To install the package, just copy & paste following commands into the R console.
install.packages(
c("model.adapter", "partial.plot"), type = "source",
repos = c(
"http://florivory.net/R/repos", options()$repos
)
)
Try this one! You can also see the examples.
# Load dataset.
data(iris)
# Create a prediction model by GLM.
model <- glm(
Petal.Length ~ (Sepal.Length + Petal.Width) * Species, data = iris
)
# Load the library.
library(partial.plot)
# Draw relationship between sepal length and petal length.
info <- partial.plot(model, c("Sepal.Length", "Species"), pch = 16)
# Add a legend.
pp.legend(info, "topleft")
## Loading required package: rgl
# Draw 3D plot.
info <- partial.plot(
model, c("Sepal.Length", "Petal.Width"), col = terrain.colors,
theta = 20
)
In this time, we use the Fisher’s iris dataset. This dataset having petal length (Petal.Length), petal width (Petal.Width), sepal length (Sepal.Length) and sepal width (Sepal.Width) data of 3 species of Iris (setosa, versicolor, and virginica).

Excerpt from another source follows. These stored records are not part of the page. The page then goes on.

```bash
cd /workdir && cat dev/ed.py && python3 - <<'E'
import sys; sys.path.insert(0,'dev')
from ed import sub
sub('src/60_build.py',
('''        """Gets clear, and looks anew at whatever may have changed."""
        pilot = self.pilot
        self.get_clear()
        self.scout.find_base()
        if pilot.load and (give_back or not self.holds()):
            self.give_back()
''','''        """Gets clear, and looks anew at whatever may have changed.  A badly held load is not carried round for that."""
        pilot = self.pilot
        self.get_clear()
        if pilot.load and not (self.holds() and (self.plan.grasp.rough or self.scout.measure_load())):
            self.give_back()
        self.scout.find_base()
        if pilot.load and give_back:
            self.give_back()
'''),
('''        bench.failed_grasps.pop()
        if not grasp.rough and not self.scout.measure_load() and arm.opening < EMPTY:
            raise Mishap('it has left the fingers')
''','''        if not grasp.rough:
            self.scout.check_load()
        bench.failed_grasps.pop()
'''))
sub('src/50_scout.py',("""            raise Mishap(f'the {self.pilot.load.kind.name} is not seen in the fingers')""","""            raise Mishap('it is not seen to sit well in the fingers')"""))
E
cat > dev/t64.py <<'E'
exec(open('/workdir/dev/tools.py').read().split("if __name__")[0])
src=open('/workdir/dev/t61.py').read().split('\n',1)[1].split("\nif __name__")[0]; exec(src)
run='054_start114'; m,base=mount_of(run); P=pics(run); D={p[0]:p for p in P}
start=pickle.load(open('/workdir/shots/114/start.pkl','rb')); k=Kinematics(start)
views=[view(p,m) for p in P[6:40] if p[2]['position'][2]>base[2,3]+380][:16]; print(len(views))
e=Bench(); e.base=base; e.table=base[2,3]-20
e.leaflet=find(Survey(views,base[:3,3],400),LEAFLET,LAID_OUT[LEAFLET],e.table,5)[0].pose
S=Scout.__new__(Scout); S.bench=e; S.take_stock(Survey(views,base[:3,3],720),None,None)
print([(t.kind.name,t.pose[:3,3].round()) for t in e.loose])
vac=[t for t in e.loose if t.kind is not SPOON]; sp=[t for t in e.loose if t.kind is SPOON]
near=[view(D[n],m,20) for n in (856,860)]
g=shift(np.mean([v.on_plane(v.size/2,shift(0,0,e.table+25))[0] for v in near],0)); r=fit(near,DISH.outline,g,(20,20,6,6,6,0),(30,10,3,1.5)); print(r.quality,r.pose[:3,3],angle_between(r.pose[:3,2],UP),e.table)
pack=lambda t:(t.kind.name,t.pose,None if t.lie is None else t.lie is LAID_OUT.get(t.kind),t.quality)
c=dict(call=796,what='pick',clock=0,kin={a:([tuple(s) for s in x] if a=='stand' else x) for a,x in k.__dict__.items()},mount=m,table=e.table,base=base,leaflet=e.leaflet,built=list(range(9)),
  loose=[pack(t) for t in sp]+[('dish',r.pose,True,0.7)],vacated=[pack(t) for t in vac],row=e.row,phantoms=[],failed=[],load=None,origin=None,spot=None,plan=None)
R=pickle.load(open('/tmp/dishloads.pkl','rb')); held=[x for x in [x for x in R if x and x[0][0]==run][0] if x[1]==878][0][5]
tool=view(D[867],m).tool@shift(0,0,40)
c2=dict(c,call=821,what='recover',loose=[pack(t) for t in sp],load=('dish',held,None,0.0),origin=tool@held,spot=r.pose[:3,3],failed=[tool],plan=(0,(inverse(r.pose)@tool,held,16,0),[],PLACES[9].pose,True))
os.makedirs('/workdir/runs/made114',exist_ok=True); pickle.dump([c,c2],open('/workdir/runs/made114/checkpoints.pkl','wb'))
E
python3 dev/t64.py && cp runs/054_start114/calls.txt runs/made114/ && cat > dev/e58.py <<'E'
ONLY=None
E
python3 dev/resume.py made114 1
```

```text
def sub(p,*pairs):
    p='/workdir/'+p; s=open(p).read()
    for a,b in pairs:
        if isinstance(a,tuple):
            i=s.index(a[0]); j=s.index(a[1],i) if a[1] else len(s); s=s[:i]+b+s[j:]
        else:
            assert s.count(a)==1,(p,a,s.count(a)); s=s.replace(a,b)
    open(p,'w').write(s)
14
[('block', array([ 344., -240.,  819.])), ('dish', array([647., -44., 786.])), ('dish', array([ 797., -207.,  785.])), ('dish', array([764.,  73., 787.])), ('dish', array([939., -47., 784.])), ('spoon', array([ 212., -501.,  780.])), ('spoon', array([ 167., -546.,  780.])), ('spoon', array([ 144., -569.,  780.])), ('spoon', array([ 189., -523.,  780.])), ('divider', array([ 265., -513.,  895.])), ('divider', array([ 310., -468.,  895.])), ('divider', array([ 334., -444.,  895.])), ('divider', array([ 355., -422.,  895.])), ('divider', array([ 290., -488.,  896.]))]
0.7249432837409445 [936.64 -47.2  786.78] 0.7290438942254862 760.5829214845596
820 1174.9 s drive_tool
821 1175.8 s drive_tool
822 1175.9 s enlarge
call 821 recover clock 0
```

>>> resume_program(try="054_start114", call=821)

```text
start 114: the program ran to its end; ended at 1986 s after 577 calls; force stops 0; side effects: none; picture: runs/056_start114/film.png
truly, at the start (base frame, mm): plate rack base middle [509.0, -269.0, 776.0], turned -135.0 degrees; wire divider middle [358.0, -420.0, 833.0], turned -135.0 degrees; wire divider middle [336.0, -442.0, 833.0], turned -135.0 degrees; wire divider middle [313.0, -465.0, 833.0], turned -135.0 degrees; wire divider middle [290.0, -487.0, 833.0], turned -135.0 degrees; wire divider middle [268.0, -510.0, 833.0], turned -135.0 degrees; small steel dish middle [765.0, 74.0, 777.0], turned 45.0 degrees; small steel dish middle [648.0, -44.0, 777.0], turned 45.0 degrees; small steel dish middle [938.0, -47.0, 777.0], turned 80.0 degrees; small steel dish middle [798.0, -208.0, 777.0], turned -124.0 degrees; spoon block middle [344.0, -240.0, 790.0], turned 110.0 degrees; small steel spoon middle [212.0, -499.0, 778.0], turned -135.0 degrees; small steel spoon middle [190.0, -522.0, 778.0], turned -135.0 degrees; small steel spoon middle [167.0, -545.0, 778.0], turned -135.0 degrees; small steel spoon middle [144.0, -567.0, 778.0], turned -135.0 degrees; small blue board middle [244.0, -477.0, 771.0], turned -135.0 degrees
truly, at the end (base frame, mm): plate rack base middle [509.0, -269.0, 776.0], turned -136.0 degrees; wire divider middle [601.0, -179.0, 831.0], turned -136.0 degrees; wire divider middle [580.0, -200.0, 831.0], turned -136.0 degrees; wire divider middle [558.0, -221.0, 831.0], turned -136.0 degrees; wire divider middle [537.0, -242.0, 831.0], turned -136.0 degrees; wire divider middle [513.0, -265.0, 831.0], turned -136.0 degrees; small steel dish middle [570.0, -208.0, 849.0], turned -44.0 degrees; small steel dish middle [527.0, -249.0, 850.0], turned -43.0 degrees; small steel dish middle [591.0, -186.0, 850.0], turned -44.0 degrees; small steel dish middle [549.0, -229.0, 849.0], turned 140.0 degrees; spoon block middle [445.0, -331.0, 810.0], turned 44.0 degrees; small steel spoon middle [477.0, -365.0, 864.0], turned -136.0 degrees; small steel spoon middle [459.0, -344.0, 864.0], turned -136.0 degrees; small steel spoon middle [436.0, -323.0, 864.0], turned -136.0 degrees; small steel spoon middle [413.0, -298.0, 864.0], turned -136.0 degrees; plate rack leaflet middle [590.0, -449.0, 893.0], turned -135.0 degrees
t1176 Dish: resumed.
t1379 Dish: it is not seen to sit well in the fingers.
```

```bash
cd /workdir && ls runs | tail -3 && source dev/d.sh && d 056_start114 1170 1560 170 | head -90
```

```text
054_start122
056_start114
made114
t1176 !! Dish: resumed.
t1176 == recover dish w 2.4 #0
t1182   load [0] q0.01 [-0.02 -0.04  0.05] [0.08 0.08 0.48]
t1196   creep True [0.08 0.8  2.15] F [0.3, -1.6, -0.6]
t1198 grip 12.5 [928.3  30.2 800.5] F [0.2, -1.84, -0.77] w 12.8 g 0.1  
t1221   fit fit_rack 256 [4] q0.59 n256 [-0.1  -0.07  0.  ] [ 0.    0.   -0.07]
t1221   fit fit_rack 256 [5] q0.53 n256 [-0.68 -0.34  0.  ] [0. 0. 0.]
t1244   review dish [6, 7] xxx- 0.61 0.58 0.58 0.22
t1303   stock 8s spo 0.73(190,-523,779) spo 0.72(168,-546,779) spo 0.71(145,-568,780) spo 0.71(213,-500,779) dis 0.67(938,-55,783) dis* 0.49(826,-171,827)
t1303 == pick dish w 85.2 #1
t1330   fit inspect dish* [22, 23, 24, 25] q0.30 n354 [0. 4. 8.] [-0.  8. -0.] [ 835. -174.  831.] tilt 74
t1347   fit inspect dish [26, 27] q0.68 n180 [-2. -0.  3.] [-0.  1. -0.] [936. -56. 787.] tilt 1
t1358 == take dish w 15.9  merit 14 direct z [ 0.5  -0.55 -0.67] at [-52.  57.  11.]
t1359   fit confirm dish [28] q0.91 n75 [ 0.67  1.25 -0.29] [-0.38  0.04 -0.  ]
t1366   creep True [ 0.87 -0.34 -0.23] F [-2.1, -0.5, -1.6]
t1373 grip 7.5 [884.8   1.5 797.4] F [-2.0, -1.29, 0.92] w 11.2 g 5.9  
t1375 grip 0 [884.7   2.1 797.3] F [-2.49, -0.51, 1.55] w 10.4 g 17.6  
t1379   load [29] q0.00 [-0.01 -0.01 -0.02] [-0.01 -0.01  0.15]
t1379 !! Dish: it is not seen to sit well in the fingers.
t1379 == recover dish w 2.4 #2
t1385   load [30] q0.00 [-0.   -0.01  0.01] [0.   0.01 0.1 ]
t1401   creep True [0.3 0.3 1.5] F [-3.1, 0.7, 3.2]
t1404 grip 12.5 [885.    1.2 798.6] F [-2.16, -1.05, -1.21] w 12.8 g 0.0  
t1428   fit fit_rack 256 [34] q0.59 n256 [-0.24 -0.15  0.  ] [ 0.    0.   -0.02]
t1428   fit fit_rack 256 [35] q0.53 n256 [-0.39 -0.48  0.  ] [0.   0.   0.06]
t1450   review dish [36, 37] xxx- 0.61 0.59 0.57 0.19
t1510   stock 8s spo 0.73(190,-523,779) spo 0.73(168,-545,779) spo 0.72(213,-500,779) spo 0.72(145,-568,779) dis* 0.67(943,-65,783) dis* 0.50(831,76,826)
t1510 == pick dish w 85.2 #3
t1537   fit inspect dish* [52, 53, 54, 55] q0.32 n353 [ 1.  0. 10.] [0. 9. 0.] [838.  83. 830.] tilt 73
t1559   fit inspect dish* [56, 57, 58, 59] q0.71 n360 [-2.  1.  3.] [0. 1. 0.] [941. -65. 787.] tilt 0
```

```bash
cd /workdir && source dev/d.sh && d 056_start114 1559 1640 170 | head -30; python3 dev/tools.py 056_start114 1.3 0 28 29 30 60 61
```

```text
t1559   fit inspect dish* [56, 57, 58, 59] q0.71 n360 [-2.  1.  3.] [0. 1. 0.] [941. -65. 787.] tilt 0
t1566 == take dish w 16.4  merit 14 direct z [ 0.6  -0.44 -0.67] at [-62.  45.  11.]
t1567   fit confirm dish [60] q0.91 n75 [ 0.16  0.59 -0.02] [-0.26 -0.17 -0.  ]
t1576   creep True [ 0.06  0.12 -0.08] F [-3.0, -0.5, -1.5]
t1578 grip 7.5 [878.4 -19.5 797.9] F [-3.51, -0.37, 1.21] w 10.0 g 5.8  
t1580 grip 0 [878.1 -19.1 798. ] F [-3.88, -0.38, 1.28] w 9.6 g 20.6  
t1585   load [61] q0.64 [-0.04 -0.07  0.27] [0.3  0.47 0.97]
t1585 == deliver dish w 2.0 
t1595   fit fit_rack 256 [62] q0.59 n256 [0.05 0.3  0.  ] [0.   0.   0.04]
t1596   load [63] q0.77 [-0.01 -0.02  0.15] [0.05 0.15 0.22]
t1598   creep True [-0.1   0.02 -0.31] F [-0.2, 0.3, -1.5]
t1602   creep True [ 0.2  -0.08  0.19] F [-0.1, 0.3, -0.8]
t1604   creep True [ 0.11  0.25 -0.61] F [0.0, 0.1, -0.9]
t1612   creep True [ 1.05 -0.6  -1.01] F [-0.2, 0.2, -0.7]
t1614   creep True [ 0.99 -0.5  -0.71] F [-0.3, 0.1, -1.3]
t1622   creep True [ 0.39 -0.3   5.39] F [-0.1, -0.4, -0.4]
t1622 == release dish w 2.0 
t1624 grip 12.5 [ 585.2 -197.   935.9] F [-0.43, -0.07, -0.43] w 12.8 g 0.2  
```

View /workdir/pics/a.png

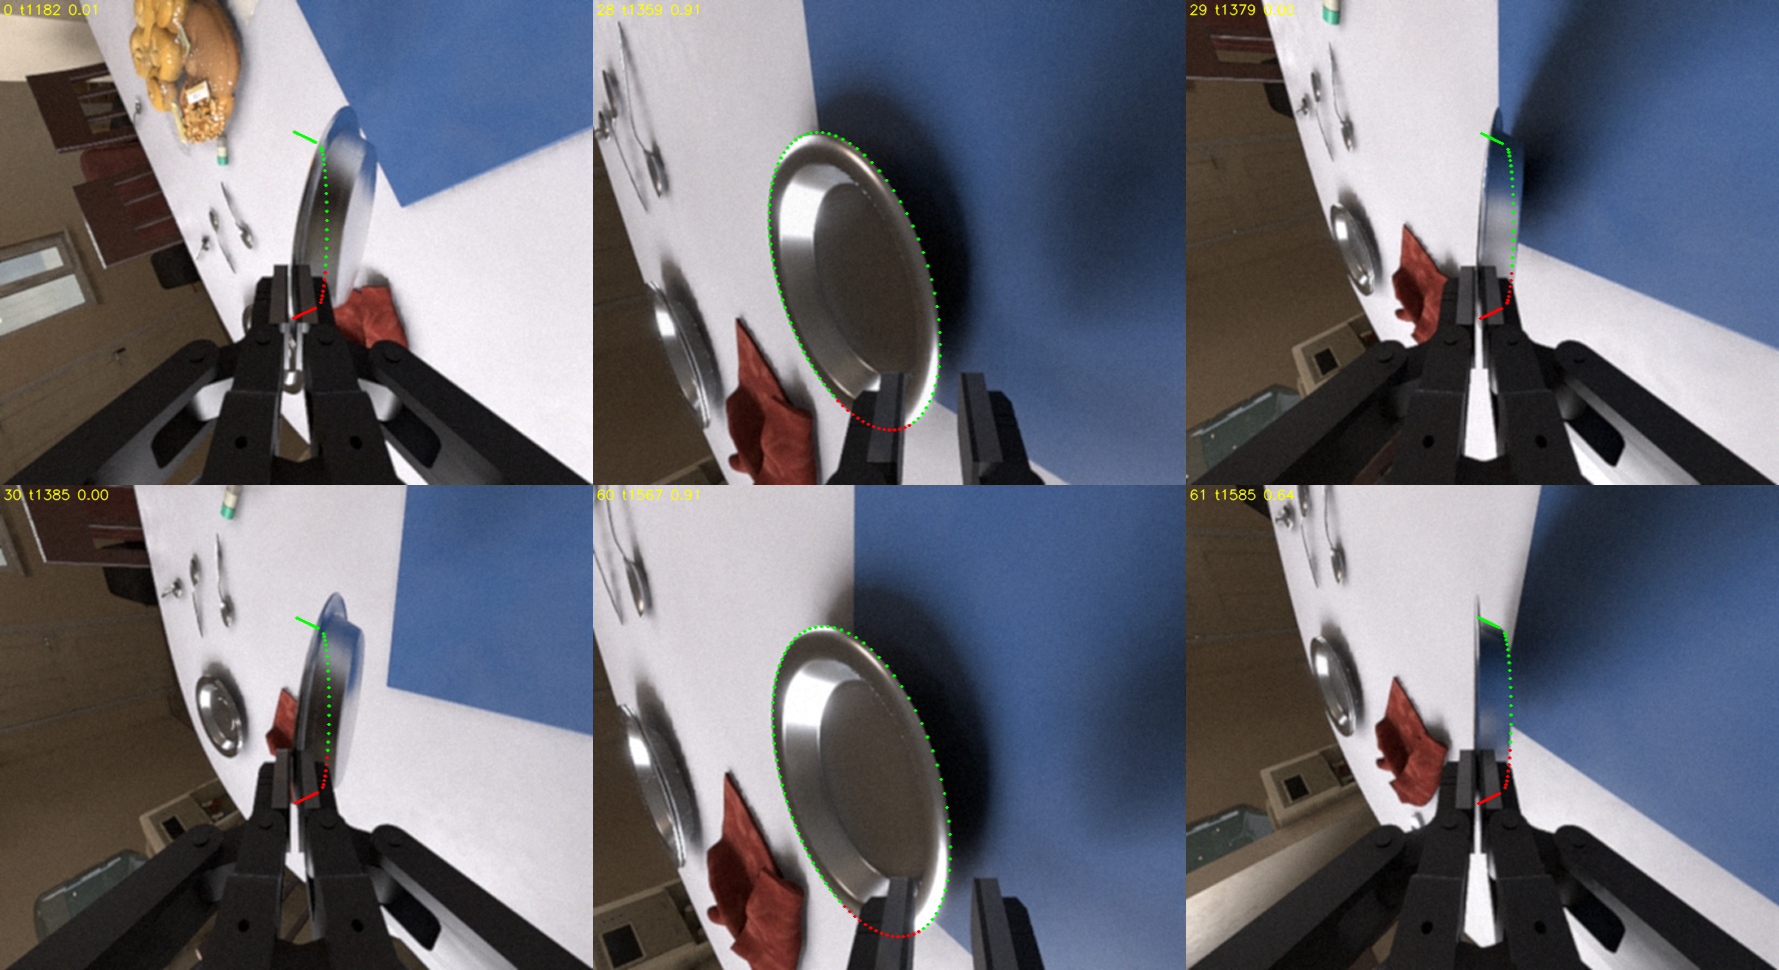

We can load the dataset and see structure of the data set by following code.
# Load the dataset.
data(iris)
# See the structure of the dataset.
str(iris)
## 'data.frame': 150 obs. of 5 variables:
## $ Sepal.Length: num 5.1 4.9 4.7 4.6 5 5.4 4.6 5 4.4 4.9 ...
## $ Sepal.Width : num 3.5 3 3.2 3.1 3.6 3.9 3.4 3.4 2.9 3.1 ...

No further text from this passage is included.